Instead of rounding up your mid, you could just tweak the conditions a bit.
1) Use l<=r instead of l<r
2) Update l = mid + 1 and
3) Update r = mid — 1
Skipping the mid when updating is intuitive because you've already processed it.
In the case of l<=r, you need this because your condition won't work when the last [reached] element needs to be processed...

There is no certain way you can prefer a single way while using binary search because in some situations you have to discard mid and in other you can not skip mid just by doing l=mid+1 or r=mid-1.

For figuring this faster, I prefer to follow this way: I imagine only 2 elements. Then I decide to round up mid=(l+r+1)/2 and figure which one to discard and then according to situation I may need to take a situation where it may work rounding mid down (taking floor).

Also, to avoid INFINITE LOOP, I prefer to use for loop of 100 (or logN) iterations that doesn't go infinite and saves a lot of time during contests.

This may seem little hard to do on paper but it is not much difficult to figure out in case of only 2 elements.

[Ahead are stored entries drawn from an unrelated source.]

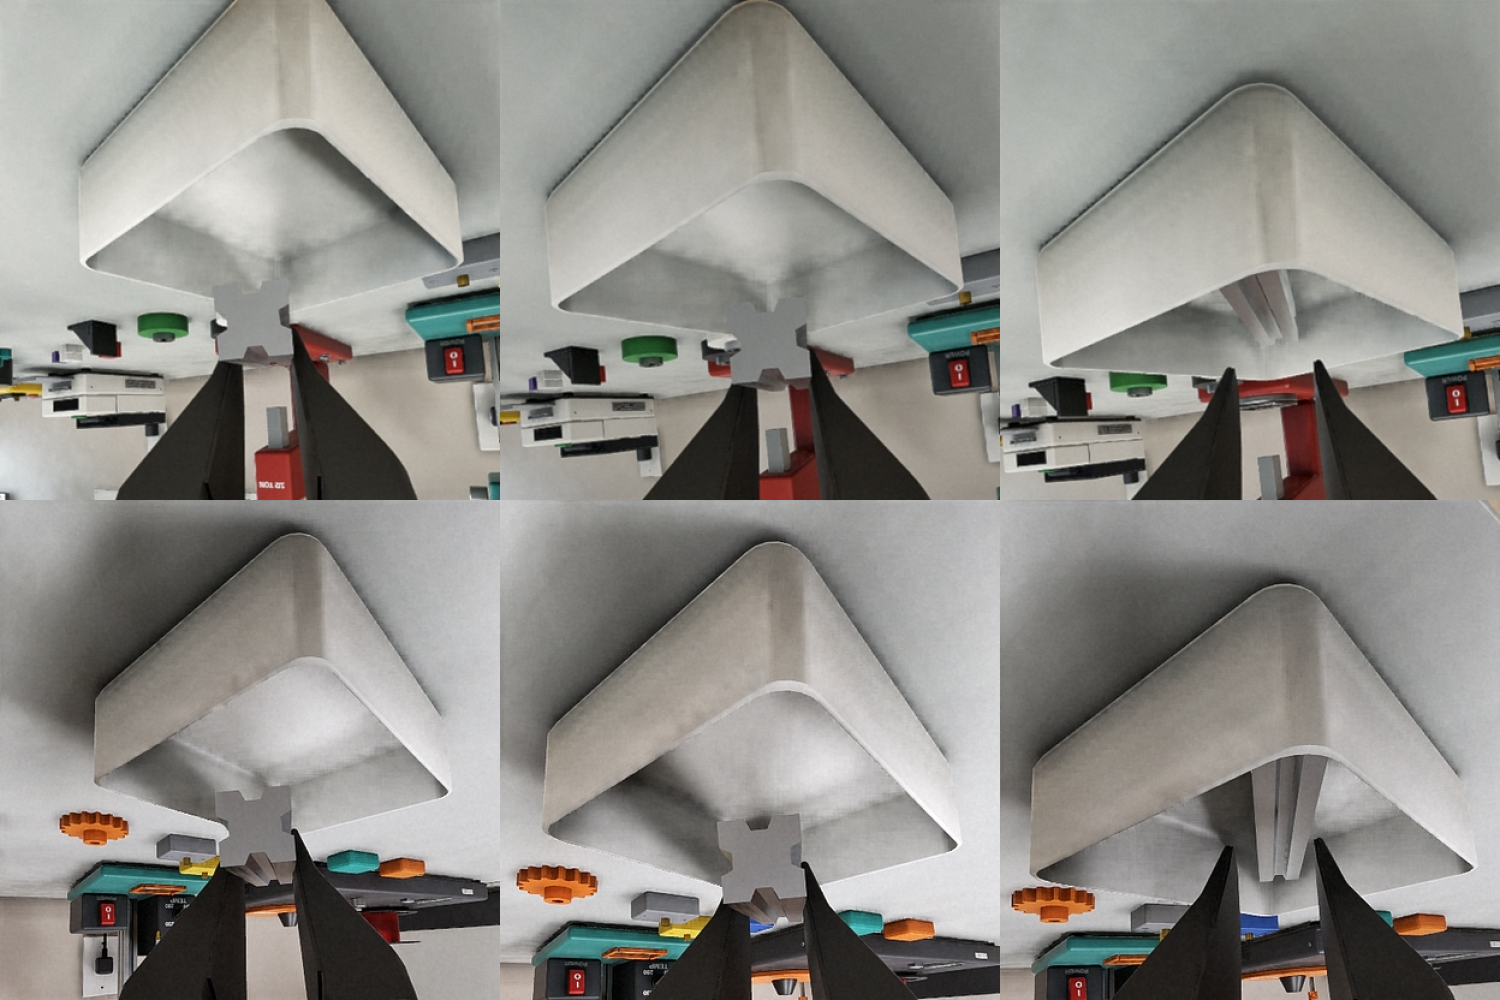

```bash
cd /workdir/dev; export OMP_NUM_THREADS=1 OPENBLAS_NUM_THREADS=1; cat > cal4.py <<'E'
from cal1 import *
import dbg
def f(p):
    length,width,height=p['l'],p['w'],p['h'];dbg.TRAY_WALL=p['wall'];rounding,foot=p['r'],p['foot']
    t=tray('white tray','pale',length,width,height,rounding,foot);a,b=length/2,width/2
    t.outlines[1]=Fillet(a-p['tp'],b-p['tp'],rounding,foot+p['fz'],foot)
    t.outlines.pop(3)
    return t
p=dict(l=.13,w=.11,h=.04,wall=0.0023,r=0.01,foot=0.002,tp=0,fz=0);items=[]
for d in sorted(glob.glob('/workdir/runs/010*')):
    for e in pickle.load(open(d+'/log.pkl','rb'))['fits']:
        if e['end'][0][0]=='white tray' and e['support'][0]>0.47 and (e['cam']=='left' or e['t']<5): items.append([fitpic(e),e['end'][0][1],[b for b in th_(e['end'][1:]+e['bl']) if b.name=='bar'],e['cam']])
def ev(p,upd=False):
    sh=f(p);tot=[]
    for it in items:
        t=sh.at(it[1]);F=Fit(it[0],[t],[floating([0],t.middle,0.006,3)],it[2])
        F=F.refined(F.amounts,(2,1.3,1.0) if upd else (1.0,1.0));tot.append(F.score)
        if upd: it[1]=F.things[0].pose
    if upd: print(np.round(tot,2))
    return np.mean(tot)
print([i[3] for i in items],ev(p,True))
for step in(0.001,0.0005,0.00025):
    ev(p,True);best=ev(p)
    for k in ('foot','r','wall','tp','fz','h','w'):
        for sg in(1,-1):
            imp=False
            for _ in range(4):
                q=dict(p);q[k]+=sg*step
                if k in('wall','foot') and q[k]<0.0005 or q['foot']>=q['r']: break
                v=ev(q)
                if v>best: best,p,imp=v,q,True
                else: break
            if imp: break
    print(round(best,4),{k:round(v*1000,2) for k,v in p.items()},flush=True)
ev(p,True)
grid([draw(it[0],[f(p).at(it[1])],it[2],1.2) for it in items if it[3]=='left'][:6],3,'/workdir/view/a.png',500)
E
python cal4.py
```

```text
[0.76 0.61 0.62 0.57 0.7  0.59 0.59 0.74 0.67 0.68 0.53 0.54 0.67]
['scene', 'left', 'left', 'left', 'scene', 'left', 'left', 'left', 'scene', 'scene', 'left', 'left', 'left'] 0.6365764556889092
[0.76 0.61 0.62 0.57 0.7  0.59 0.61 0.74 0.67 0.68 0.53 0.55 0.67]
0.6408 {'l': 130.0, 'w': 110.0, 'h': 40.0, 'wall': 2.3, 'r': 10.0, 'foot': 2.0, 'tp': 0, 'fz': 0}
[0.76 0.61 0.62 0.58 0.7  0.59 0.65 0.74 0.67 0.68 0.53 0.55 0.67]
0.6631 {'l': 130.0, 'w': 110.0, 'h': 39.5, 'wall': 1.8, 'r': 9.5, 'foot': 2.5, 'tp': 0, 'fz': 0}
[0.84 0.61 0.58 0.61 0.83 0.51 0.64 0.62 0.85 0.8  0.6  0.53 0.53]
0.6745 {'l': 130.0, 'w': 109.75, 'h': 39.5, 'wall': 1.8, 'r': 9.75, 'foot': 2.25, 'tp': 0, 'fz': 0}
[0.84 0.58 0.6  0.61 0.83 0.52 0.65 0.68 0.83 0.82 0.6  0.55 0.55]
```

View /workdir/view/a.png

I hope it helps :)

I had this problem a lot.

In some cases it gave an infinite loop and when I fixed it it gave WA. About observing the test cases , I found that in some cases my answer was one less than the actual answer , hence I manually checked and incremented by one if satisfies the condition.

Here is the template (I have used this in many problems without any issue):-

while(low<high)
{
   int mid = low+ (high-low+1)/2;
   if(condition satisfies for mid) low = mid+1;
   else high = mid -1;
}
// after this loop low==high
if(condition satisfies for (low+1)) low++;
cout<<low<<endl;

Submission

Well, what I do is...

int l = 0, r = n; // being l the number that definitely works, and r the one that definitely does not
while(l + 1 < r){
    int m = (l + r) / 2; 
    (ok(m)? l : r) = m;
}
cout << l << "\n"; // so, here l is the maximum value that holds some propriety

This works since when l + 1 < r, m != l and m != r, and when l + 1 = r , the loop should finish.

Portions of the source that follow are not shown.